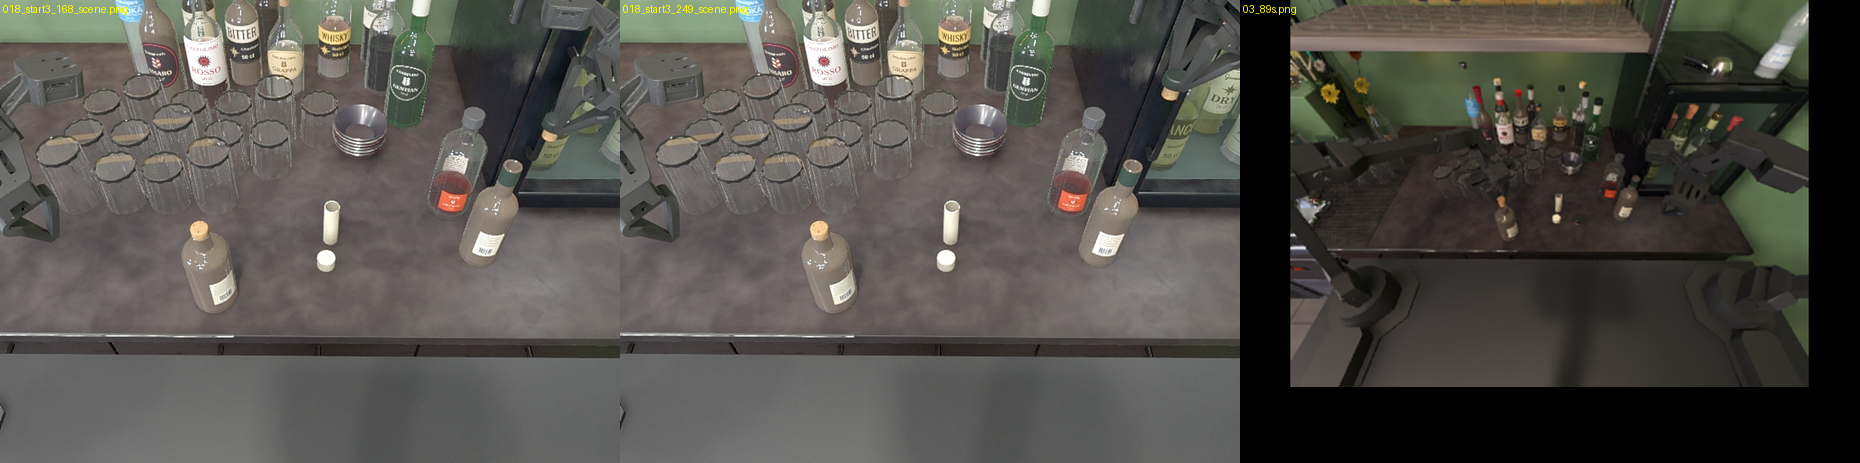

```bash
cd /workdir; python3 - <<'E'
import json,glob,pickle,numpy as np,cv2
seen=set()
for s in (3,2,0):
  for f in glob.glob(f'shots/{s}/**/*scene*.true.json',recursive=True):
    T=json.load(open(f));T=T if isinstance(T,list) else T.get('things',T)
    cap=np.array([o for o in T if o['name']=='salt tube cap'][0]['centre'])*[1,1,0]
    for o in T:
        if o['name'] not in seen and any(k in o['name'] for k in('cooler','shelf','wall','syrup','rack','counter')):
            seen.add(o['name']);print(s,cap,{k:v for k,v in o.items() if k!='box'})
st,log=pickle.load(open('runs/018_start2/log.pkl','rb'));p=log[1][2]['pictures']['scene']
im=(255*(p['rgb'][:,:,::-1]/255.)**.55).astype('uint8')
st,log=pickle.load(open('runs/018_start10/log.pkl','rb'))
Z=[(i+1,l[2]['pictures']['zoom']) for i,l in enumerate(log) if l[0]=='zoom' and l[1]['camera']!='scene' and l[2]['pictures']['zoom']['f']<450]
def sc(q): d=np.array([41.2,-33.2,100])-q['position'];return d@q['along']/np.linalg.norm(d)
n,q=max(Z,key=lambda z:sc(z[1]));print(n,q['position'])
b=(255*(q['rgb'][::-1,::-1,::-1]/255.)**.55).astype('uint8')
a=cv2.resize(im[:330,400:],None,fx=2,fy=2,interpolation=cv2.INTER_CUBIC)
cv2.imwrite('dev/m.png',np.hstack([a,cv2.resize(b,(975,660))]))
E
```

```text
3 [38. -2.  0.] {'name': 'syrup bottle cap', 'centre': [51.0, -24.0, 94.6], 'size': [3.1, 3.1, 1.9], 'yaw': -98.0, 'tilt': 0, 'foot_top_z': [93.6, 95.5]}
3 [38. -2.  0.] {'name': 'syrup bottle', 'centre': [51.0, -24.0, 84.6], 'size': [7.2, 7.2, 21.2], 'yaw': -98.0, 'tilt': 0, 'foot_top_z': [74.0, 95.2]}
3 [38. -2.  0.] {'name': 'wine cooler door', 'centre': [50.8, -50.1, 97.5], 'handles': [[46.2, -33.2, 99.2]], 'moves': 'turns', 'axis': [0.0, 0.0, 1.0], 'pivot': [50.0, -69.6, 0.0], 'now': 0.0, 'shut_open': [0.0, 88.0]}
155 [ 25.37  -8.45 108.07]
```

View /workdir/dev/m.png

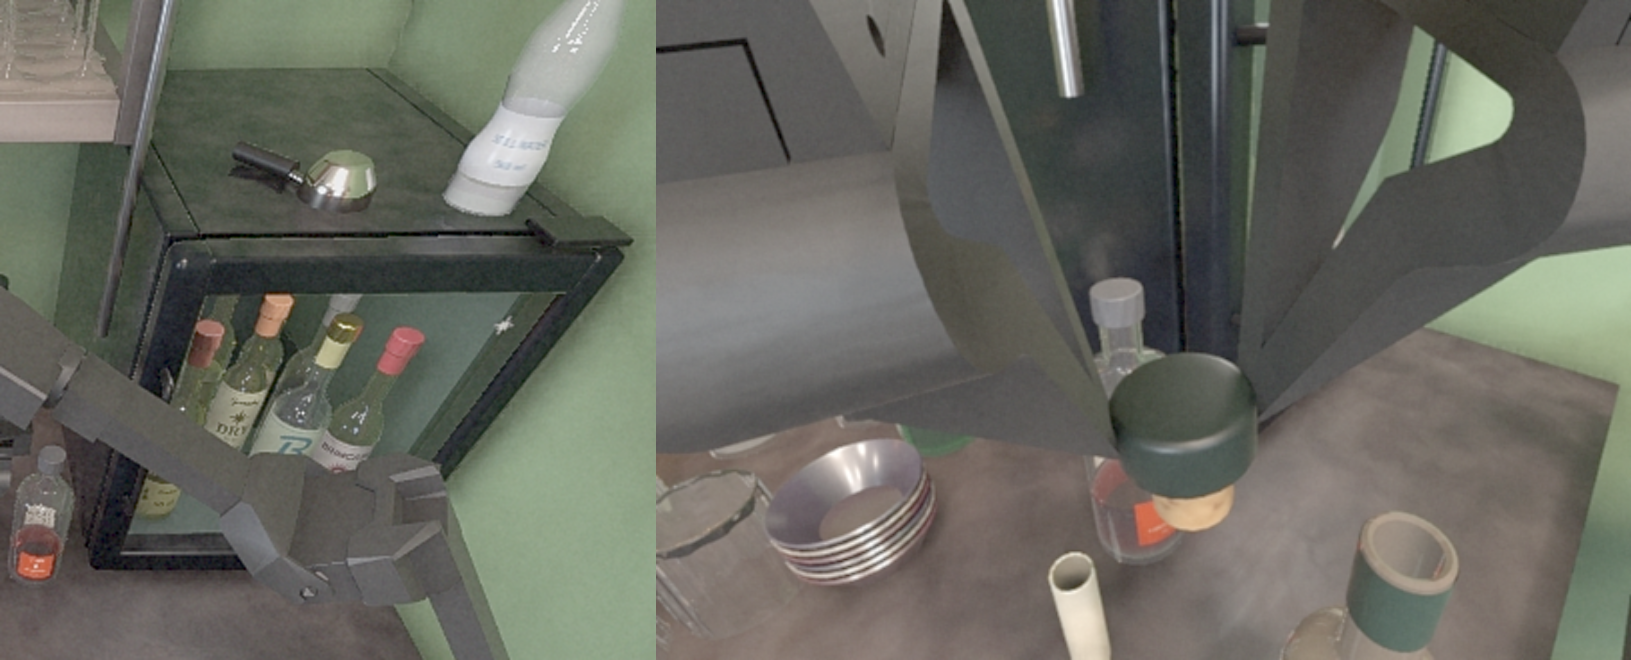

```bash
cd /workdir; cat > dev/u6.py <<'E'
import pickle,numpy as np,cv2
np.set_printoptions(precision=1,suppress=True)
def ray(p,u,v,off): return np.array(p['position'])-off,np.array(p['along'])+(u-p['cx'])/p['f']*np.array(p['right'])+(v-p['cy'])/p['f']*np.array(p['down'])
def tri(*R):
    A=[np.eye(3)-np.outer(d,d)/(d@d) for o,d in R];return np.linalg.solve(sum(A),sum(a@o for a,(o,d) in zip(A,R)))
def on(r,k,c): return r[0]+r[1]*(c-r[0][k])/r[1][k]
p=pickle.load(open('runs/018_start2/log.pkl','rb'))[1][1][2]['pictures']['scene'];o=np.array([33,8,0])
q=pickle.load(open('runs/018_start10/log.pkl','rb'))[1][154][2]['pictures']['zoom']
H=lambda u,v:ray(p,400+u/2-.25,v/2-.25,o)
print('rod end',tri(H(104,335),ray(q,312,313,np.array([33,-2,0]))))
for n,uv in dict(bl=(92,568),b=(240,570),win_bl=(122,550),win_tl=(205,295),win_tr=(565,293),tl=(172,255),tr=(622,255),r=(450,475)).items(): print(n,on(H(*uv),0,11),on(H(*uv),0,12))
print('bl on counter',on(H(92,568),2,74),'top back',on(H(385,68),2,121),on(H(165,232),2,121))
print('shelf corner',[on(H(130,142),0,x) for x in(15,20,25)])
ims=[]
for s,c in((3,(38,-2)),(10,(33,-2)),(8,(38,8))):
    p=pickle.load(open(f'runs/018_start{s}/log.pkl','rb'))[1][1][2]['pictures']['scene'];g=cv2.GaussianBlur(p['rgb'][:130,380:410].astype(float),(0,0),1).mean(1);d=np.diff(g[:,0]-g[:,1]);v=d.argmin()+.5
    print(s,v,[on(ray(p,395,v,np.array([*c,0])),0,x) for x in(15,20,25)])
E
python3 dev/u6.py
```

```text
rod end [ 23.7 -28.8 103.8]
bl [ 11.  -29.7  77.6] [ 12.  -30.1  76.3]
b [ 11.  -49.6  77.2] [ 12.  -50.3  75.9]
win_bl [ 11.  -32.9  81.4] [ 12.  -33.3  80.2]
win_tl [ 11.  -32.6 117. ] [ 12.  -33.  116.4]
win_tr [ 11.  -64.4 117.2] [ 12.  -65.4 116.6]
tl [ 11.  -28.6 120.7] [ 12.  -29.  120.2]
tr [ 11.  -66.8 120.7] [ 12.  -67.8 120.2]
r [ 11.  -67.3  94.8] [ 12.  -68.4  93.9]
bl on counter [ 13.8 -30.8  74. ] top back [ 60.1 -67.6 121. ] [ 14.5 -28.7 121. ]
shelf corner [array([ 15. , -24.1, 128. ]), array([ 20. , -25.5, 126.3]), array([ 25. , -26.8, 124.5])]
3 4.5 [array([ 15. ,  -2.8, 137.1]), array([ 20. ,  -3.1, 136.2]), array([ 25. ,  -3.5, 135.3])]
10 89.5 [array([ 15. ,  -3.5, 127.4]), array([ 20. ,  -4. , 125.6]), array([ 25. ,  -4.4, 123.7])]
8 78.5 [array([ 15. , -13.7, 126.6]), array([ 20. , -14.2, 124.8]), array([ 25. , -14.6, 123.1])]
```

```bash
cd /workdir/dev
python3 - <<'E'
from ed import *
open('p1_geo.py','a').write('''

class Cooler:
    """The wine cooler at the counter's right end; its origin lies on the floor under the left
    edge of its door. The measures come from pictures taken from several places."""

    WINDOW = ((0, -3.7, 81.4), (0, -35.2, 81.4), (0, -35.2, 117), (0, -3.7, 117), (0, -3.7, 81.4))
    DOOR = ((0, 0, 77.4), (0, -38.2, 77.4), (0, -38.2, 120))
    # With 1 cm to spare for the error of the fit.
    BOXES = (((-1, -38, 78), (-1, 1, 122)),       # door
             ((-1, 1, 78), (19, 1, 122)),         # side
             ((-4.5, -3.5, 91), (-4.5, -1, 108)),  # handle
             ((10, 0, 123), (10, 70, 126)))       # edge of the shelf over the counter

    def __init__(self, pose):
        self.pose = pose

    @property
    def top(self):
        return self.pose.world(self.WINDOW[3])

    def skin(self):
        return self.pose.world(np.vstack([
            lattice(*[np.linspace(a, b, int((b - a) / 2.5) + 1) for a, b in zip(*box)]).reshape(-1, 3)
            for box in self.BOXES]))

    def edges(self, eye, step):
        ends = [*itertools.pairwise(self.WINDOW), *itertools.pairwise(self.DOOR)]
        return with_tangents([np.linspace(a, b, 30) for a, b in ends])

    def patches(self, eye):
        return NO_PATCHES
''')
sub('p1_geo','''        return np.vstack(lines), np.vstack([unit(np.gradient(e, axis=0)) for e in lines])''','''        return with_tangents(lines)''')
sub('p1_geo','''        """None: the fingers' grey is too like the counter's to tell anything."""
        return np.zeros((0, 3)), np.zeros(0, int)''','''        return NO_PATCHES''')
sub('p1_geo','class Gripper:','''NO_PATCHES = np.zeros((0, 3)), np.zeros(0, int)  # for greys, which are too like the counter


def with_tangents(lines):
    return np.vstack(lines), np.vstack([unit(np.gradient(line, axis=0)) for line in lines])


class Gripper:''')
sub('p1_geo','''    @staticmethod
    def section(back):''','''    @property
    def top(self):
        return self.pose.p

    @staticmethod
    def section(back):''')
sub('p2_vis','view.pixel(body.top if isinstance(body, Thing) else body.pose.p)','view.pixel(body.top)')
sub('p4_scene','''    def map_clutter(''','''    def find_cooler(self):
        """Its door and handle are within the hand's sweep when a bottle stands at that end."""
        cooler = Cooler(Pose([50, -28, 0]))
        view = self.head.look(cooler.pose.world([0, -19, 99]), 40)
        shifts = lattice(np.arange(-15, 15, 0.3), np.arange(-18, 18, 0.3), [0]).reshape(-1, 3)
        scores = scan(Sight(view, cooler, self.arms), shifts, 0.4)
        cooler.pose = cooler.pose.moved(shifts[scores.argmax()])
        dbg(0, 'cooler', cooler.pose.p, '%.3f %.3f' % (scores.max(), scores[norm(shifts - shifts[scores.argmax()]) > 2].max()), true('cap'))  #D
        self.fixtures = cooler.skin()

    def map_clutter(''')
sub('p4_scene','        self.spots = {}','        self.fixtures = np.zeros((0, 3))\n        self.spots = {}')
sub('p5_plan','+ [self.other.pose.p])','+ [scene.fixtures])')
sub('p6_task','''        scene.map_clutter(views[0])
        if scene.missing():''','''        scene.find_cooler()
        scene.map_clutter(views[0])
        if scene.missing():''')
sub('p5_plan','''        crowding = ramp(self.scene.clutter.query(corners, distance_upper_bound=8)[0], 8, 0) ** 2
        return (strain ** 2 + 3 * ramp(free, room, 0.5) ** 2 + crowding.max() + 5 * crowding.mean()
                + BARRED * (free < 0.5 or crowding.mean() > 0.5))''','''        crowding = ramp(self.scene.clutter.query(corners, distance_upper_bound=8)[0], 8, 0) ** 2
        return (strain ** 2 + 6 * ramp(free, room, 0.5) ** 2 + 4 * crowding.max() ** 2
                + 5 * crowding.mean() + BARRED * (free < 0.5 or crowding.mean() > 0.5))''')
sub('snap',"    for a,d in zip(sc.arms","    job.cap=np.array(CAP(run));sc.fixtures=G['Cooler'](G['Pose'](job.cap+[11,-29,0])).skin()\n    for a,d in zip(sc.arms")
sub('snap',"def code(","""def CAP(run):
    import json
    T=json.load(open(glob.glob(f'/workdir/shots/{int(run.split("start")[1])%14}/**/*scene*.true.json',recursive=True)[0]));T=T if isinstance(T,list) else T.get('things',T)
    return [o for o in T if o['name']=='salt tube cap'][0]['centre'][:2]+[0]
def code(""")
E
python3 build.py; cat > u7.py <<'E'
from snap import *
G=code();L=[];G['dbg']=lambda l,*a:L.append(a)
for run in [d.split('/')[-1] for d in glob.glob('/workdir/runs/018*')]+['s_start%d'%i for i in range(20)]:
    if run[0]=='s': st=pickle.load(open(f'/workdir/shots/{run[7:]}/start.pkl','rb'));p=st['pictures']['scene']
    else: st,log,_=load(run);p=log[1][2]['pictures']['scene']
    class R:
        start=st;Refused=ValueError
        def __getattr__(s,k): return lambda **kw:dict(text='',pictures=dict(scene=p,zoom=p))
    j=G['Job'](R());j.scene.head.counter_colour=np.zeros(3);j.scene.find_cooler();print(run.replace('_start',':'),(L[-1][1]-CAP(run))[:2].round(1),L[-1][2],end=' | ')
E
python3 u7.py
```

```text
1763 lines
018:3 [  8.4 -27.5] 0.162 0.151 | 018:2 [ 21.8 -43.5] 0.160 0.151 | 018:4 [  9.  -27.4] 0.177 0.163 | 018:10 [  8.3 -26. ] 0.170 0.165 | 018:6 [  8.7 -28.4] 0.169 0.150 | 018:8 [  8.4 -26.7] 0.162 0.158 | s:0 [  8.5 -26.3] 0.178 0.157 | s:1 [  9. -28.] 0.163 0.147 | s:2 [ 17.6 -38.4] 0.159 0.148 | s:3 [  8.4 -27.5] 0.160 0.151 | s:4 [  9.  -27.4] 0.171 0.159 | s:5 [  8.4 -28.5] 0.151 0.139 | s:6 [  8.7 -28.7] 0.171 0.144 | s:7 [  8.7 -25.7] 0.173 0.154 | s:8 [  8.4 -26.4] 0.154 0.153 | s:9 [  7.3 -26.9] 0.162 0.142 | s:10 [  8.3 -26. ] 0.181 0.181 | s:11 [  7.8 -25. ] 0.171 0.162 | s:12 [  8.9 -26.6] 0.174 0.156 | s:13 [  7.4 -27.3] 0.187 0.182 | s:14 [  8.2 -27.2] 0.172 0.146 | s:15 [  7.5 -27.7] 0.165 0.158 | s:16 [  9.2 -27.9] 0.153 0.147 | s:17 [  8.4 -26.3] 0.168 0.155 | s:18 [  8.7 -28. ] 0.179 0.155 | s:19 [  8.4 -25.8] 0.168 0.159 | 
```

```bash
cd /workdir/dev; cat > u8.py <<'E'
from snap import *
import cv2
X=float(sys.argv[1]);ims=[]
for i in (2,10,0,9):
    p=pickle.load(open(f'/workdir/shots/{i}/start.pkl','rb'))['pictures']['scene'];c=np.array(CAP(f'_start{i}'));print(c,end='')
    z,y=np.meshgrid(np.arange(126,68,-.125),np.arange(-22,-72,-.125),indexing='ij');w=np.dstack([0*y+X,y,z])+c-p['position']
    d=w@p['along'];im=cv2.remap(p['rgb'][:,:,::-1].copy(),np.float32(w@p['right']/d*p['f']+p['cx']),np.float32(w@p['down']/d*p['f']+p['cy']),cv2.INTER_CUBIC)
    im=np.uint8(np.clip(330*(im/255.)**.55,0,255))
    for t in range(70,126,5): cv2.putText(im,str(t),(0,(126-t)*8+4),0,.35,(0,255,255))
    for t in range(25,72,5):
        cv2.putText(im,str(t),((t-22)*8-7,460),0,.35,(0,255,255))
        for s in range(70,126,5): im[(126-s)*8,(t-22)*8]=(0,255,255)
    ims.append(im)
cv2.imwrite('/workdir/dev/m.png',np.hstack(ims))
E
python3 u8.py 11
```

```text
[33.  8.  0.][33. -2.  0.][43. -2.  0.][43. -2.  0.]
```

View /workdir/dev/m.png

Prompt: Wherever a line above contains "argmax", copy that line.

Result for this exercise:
        cooler.pose = cooler.pose.moved(shifts[scores.argmax()])
        dbg(0, 'cooler', cooler.pose.p, '%.3f %.3f' % (scores.max(), scores[norm(shifts - shifts[scores.argmax()]) > 2].max()), true('cap'))  #D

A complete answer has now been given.